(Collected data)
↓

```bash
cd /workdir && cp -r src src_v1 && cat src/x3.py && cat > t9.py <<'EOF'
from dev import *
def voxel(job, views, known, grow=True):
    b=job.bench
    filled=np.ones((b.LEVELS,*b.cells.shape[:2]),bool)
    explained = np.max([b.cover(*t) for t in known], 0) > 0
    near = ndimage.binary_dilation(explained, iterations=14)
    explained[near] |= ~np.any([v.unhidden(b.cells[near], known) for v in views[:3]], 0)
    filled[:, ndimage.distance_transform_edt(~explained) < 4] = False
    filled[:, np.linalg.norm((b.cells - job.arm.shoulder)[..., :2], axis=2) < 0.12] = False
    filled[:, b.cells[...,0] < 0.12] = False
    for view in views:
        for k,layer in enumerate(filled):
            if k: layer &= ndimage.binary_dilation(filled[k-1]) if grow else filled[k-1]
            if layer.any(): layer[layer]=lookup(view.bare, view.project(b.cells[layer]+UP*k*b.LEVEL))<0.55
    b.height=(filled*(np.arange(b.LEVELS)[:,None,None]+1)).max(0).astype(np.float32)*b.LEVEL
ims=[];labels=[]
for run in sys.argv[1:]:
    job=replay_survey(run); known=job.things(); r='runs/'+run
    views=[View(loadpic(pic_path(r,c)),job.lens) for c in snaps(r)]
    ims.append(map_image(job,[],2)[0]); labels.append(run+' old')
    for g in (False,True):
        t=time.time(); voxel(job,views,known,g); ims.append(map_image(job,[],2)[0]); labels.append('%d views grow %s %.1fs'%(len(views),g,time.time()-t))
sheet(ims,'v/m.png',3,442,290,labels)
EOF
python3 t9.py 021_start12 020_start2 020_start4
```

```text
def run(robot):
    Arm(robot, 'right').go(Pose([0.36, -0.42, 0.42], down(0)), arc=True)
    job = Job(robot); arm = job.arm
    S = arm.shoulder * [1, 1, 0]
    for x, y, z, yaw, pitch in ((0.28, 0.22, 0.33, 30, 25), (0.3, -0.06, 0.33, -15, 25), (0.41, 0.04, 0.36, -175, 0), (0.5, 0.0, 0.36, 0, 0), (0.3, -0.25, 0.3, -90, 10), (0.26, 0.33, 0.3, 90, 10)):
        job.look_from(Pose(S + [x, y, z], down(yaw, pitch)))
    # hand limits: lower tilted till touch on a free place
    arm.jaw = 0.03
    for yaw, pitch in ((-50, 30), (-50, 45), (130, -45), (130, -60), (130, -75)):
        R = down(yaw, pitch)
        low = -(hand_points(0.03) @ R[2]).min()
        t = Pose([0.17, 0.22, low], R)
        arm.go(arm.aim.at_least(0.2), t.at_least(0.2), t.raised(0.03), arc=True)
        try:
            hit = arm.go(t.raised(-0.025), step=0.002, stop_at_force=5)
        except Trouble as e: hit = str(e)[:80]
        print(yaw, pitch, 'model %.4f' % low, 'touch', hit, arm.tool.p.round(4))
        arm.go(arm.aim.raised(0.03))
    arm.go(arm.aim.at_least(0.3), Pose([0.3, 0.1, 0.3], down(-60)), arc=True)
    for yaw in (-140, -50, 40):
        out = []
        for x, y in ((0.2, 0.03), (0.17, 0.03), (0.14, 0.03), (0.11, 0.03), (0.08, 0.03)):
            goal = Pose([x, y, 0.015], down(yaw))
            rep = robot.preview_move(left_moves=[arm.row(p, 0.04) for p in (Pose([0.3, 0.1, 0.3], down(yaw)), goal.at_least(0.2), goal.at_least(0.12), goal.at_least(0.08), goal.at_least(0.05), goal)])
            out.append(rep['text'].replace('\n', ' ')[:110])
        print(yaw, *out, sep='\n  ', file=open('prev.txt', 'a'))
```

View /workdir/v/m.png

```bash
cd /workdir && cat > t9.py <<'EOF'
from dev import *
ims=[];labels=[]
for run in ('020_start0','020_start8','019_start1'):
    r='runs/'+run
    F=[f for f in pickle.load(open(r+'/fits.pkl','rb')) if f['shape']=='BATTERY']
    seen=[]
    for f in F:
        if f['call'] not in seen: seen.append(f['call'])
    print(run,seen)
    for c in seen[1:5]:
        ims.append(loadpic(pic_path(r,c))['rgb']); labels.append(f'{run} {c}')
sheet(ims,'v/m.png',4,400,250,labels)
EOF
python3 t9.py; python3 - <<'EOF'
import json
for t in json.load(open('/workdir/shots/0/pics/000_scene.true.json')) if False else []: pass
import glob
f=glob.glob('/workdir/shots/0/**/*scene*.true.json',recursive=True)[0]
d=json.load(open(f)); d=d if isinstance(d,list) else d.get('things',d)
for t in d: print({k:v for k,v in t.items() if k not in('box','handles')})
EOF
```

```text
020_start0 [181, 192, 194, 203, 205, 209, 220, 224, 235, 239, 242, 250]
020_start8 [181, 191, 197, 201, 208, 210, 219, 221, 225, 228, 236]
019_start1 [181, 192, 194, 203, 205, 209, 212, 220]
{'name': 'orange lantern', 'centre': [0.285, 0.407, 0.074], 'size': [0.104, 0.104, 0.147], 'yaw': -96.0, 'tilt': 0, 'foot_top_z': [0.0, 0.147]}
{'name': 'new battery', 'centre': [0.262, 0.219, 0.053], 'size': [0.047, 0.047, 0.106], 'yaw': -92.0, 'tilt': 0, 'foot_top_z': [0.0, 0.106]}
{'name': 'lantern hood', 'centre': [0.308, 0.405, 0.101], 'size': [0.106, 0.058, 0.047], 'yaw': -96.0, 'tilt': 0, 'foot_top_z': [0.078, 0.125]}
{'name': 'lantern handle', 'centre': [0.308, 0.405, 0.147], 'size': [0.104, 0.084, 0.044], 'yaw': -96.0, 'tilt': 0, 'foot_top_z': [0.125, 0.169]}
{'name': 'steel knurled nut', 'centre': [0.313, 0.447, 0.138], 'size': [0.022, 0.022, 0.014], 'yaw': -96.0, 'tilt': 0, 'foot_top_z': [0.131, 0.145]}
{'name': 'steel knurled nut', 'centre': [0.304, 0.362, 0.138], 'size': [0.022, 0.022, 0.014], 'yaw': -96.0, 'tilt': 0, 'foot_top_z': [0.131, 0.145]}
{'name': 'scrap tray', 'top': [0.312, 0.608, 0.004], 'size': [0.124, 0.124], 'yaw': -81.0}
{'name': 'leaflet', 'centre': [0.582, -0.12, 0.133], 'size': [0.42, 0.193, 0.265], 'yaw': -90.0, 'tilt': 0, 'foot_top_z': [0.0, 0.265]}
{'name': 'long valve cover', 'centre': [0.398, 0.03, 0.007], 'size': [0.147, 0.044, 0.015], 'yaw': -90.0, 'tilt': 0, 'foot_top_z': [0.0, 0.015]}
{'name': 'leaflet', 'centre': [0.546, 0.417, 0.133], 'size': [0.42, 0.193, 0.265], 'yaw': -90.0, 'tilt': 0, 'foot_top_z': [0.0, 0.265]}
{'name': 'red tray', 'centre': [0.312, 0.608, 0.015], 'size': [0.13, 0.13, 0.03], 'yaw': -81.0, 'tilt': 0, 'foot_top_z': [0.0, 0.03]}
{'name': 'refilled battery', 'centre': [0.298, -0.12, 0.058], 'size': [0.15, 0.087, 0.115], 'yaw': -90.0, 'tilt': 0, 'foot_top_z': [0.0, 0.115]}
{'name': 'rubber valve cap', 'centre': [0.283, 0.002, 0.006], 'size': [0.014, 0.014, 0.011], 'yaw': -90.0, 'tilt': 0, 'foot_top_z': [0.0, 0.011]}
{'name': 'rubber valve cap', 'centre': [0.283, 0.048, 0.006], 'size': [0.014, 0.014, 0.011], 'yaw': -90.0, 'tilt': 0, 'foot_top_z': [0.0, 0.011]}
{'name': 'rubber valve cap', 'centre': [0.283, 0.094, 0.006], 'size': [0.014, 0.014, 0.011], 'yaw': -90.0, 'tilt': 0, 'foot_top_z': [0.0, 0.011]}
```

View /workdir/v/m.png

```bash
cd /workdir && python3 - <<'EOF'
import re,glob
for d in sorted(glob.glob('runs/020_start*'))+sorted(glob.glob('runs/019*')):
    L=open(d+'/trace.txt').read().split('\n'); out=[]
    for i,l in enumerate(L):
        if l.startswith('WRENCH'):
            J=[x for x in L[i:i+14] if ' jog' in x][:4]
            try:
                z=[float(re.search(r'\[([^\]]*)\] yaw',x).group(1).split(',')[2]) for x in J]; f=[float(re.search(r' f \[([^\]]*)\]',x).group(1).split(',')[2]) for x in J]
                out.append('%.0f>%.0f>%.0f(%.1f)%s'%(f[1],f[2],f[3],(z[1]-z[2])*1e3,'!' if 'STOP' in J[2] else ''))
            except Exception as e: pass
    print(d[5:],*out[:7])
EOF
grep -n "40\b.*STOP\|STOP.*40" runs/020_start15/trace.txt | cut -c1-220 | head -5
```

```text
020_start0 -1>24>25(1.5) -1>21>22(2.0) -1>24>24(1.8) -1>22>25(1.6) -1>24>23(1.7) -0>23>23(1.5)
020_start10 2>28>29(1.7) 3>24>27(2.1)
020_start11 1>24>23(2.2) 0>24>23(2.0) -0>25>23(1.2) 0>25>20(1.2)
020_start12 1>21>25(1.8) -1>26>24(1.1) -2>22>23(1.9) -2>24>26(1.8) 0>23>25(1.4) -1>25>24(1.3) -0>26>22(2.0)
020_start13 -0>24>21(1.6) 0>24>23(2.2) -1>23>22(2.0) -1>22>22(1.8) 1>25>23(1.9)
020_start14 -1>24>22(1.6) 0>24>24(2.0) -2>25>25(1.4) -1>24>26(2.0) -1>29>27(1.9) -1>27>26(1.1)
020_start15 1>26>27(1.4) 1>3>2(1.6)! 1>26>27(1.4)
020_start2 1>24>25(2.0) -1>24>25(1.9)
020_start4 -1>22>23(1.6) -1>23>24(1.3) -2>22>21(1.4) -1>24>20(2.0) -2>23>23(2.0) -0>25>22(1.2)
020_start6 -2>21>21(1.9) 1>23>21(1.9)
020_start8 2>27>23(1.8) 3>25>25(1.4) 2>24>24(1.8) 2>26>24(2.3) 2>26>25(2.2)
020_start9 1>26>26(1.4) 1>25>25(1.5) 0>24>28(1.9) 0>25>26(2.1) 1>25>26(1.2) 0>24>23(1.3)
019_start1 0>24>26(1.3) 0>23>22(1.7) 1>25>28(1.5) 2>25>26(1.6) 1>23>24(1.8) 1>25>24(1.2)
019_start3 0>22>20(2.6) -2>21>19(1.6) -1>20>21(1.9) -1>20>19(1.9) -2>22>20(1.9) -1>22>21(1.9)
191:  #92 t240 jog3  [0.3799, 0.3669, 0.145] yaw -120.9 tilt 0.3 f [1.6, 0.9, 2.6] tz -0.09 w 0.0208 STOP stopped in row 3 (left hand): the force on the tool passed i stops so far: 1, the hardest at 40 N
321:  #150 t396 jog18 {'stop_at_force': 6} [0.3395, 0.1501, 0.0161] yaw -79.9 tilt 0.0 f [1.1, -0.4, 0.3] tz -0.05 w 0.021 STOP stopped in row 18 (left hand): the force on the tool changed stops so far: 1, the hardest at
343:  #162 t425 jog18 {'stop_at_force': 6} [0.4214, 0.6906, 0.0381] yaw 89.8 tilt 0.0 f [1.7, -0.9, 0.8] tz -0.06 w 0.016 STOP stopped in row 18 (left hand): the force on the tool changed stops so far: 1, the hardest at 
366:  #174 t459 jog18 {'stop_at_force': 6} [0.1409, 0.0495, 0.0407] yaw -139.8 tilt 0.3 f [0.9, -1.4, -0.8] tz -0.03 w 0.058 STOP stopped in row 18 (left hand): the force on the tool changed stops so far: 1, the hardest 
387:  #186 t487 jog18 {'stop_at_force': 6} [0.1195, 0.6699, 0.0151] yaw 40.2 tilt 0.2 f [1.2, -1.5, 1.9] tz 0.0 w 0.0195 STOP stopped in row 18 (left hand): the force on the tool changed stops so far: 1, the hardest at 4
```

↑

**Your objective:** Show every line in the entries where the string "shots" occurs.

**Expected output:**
for t in json.load(open('/workdir/shots/0/pics/000_scene.true.json')) if False else []: pass
f=glob.glob('/workdir/shots/0/**/*scene*.true.json',recursive=True)[0]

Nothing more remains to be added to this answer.